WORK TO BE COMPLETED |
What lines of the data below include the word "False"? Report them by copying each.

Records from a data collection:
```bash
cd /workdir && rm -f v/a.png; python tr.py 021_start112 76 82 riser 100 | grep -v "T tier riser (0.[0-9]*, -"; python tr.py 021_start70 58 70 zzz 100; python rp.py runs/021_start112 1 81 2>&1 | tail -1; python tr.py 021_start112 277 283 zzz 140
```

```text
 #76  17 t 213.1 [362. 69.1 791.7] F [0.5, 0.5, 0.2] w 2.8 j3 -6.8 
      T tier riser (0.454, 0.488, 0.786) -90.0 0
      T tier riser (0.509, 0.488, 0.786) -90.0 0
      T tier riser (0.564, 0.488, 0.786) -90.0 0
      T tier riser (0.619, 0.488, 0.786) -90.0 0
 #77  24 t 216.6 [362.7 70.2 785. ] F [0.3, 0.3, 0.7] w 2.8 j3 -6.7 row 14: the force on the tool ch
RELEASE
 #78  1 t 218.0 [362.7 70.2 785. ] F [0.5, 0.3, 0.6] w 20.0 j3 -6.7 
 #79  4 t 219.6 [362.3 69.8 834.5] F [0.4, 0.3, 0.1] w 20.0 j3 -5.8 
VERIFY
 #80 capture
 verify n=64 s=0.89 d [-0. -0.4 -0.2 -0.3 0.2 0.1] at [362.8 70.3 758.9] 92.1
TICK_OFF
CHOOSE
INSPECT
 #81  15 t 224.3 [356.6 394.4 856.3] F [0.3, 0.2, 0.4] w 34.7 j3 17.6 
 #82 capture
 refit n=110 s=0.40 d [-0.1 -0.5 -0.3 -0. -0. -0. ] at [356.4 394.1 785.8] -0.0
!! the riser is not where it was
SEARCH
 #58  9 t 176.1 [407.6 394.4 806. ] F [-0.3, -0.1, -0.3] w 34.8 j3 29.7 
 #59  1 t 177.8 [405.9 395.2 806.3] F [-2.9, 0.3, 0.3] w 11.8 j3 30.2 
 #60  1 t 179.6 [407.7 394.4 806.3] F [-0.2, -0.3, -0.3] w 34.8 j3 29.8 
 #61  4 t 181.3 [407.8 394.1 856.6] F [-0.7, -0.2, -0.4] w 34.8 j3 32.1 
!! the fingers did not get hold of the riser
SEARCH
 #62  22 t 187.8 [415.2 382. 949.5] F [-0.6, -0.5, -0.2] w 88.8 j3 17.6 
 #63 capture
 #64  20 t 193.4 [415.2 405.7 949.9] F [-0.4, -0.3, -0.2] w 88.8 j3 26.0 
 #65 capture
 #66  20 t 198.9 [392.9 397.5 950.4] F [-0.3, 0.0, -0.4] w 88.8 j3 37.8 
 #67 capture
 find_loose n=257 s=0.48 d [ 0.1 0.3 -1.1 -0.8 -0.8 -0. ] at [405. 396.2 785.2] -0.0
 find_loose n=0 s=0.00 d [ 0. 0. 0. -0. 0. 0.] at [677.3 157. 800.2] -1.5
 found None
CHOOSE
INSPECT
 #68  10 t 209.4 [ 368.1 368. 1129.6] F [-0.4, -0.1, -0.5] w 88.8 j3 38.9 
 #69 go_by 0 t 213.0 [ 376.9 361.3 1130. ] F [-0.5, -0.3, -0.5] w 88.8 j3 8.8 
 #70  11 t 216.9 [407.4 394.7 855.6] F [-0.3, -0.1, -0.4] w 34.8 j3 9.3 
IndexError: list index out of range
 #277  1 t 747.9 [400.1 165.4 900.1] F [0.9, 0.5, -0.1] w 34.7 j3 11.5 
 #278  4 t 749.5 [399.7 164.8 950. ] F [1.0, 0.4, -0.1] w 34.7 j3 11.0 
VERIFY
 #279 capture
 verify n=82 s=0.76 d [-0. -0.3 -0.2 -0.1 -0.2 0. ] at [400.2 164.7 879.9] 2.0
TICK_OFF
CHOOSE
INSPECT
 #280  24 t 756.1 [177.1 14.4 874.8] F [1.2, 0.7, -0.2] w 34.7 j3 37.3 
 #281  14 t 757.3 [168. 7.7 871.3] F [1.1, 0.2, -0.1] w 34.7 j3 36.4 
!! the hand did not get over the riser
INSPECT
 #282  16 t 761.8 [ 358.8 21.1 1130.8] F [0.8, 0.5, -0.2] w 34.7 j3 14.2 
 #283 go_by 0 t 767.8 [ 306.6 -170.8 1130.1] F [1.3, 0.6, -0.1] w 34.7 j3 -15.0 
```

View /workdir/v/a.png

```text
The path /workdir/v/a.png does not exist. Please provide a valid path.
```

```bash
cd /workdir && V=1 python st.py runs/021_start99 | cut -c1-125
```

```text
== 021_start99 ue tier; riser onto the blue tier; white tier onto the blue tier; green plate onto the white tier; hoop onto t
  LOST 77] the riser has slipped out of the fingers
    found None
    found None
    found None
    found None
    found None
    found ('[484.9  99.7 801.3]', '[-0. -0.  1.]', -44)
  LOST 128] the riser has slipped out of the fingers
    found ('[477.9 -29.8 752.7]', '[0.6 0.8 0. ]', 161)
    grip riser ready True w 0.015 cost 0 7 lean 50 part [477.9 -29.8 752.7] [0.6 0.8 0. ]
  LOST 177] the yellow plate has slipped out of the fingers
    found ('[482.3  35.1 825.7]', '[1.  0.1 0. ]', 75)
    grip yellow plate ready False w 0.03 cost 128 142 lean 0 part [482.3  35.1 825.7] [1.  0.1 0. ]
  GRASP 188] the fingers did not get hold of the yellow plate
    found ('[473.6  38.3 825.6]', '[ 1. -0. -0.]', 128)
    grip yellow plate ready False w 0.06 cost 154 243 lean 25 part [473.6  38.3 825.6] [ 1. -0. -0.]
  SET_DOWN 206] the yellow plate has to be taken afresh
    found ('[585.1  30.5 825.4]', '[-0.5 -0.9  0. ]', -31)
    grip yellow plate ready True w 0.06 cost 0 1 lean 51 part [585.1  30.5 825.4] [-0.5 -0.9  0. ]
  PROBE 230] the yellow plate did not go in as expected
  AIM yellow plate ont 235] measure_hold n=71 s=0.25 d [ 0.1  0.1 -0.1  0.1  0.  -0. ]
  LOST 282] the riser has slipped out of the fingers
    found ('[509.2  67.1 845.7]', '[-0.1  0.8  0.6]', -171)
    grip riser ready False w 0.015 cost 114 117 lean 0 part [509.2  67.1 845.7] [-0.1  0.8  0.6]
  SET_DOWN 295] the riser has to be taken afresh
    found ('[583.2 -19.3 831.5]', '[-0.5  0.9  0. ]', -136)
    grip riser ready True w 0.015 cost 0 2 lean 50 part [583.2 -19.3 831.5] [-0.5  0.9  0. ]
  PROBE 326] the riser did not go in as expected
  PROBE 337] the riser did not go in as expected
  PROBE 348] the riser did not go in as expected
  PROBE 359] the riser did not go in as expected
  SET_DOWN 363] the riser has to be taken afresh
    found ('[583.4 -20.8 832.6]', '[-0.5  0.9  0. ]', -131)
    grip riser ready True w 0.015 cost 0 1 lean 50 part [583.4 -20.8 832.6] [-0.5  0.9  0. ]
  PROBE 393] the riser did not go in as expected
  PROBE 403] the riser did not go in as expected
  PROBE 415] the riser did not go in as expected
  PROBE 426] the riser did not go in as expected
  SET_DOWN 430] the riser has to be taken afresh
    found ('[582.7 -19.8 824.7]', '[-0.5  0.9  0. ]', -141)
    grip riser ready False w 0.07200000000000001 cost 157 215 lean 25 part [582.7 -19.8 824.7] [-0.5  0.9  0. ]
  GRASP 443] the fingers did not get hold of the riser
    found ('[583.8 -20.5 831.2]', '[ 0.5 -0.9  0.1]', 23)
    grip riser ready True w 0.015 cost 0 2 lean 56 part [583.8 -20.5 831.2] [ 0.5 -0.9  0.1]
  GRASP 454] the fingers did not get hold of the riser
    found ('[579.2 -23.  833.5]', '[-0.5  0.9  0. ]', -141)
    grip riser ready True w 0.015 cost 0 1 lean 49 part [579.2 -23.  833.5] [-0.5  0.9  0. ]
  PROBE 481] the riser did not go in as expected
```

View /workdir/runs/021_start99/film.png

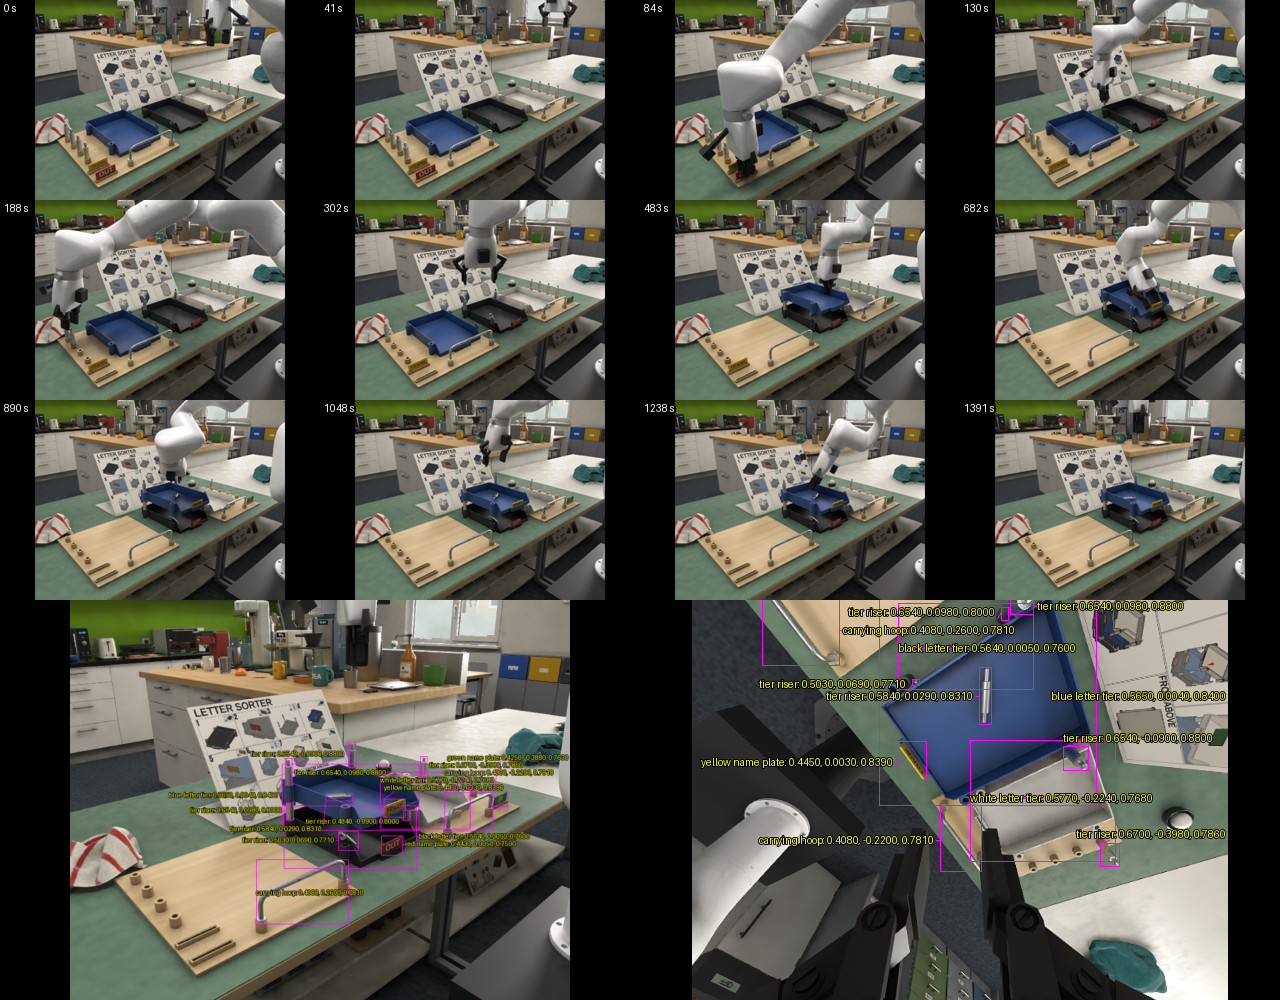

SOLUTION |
    grip yellow plate ready False w 0.03 cost 128 142 lean 0 part [482.3  35.1 825.7] [1.  0.1 0. ]
    grip yellow plate ready False w 0.06 cost 154 243 lean 25 part [473.6  38.3 825.6] [ 1. -0. -0.]
    grip riser ready False w 0.015 cost 114 117 lean 0 part [509.2  67.1 845.7] [-0.1  0.8  0.6]
    grip riser ready False w 0.07200000000000001 cost 157 215 lean 25 part [582.7 -19.8 824.7] [-0.5  0.9  0. ]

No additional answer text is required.